As most of you have probably seen on the news a week ago a man on a light rail train in Portland was verbally assaulting a couple of high school girls, one black and one wearing a muslim headscarf. Three other men on the train stepped in to try and calm the man down; he stabbed all three of them, killing two of them.
He's not the nominee.
The nominee is the mother***ker who stole the backpack and the wedding ring from one of the dead guys. The light rail station surveillance video clearly shows the guy with the stolen backpack.

That's messed up.  A decent nominee, but he has serious competition this year.

41
All Grain Brewing / Re: Understanding Diastatic power
« on: May 25, 2017, 03:44:44 PM »
The only reason I don't want to jump straight to oxidation is that I feel like a bit of oxidation hasn't negatively affected my dark beers, especially ones based on Munich malt.

It could be a combination of recipe (too much crystal) and oxidation.

42
All Grain Brewing / Re: Understanding Diastatic power
« on: May 25, 2017, 03:39:01 PM »
Caramel flavor is signature oxidation.  Munich is doughy, soft pretzel or outside of a soft pretzel.

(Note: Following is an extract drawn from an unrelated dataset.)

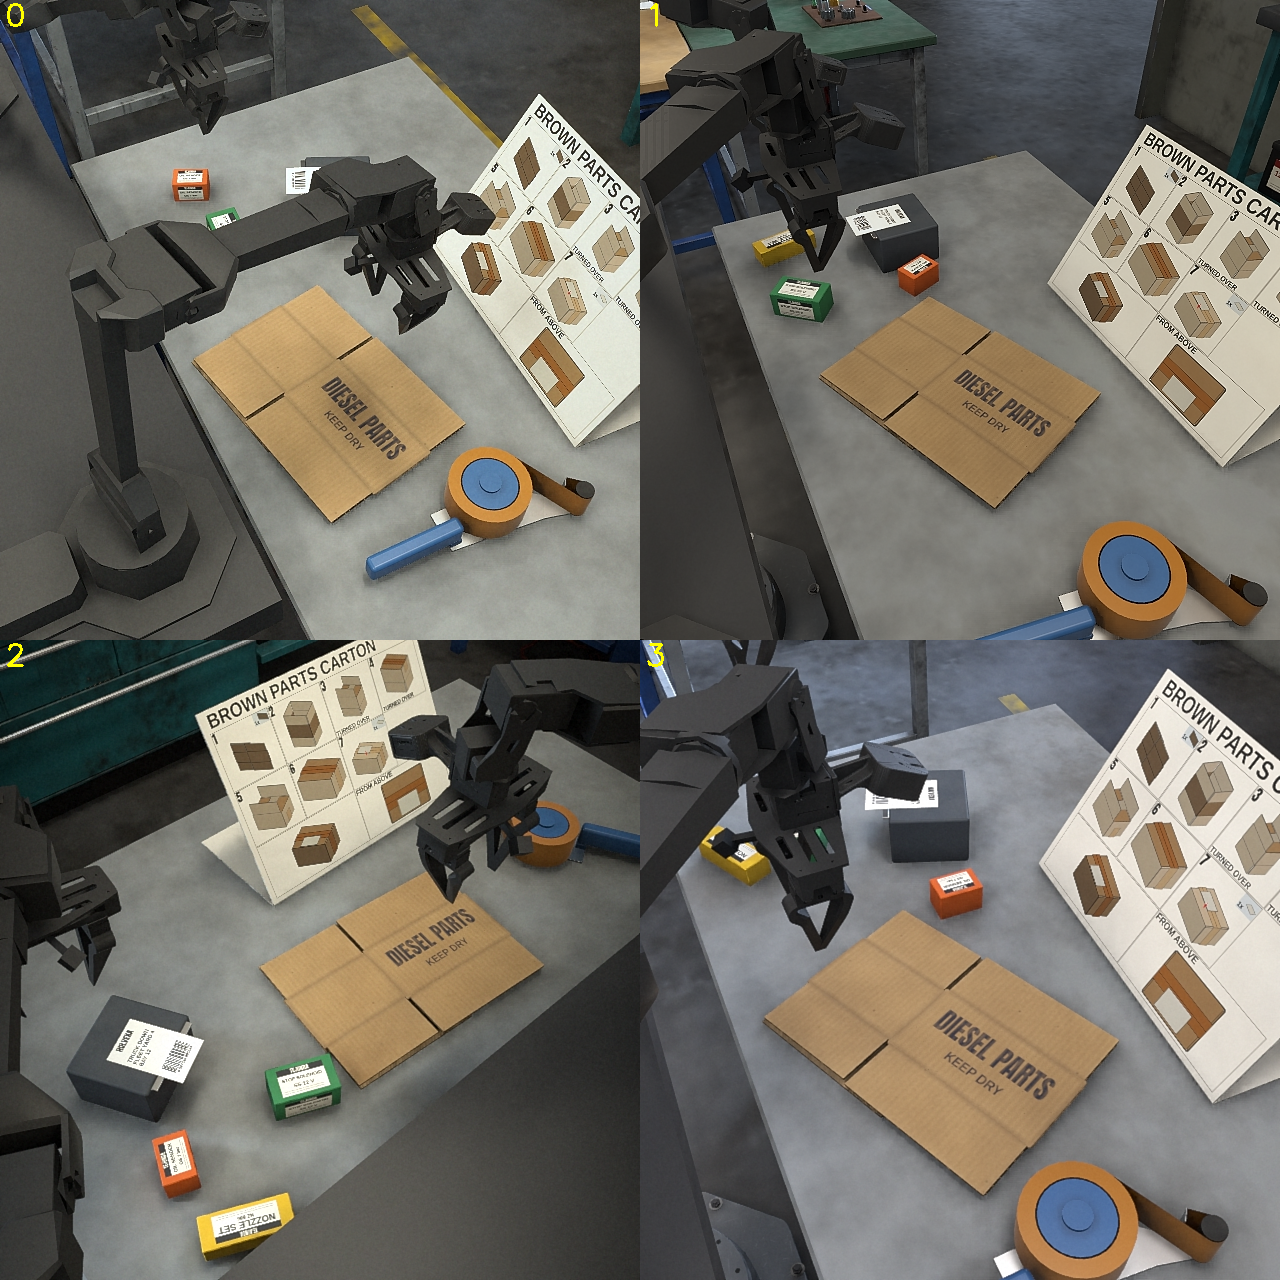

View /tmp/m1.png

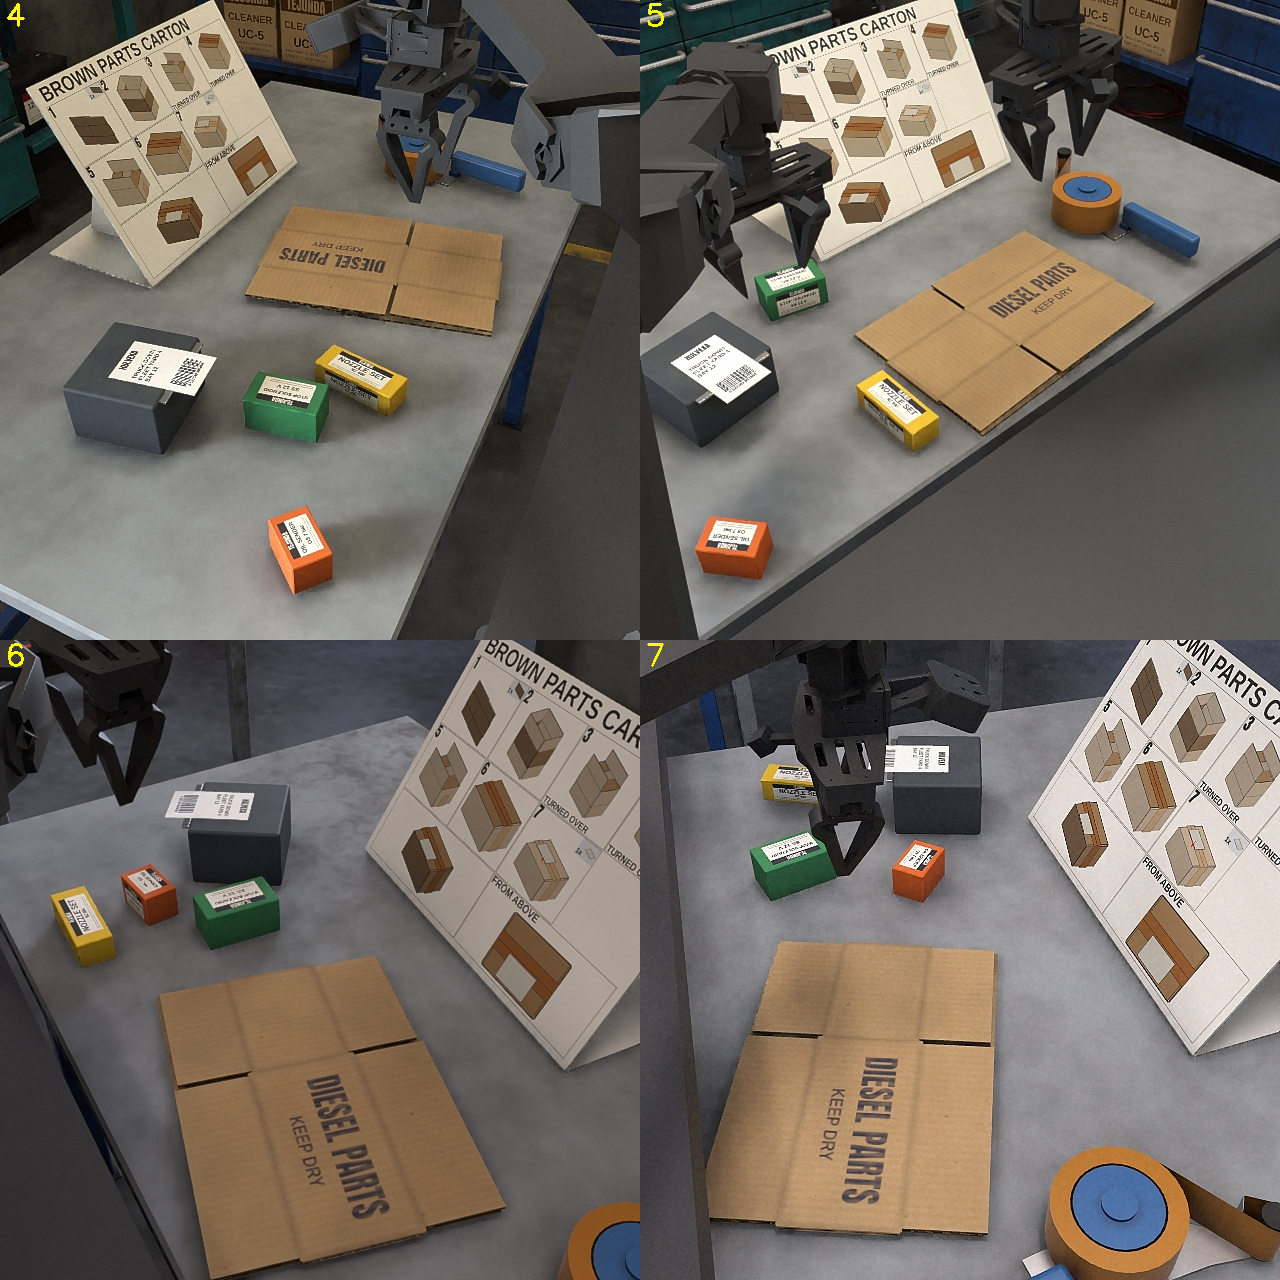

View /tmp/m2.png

Sent from my iPhone using Tapatalk

It could be this. It could be under-attenuation of converted sugars due to yeast health.  It could be something else.  But I'd guess that it has nothing to do with DP.  Unconverted starches are not going to be caramel sweet.

43
Kegging and Bottling / Re: Bottle Spunding Trappist Ales
« on: May 25, 2017, 03:36:31 PM »
I didn't read the whole thread (apologies) but I think that the centrifuge is key in this application. Bottling without any fining is going to leave a lot of yeast, and other things (ppolyphenols?) in the bottle.  Spunding will only increase the amount of sediment.

With time in the fridge, this isn't a problem, but I don't know that you're gaining much benefit over typical priming that already scavenges oxygen for transfer.

44
My parents had some Seagrams that was still from Canada (early 80s vintage) in their liquor cabinet a few years ago.  Interesting tasting... the Old Granddad was better, though.  :)

45
The Pub / Re: Wicked Weed purchased by AB
« on: May 12, 2017, 05:47:57 PM »
They won't change anything until growth stops.  At that point, any and all cost cutting measures are on the table, including consolidating facilities.  It has happened time and time again, and is an inevitability, really.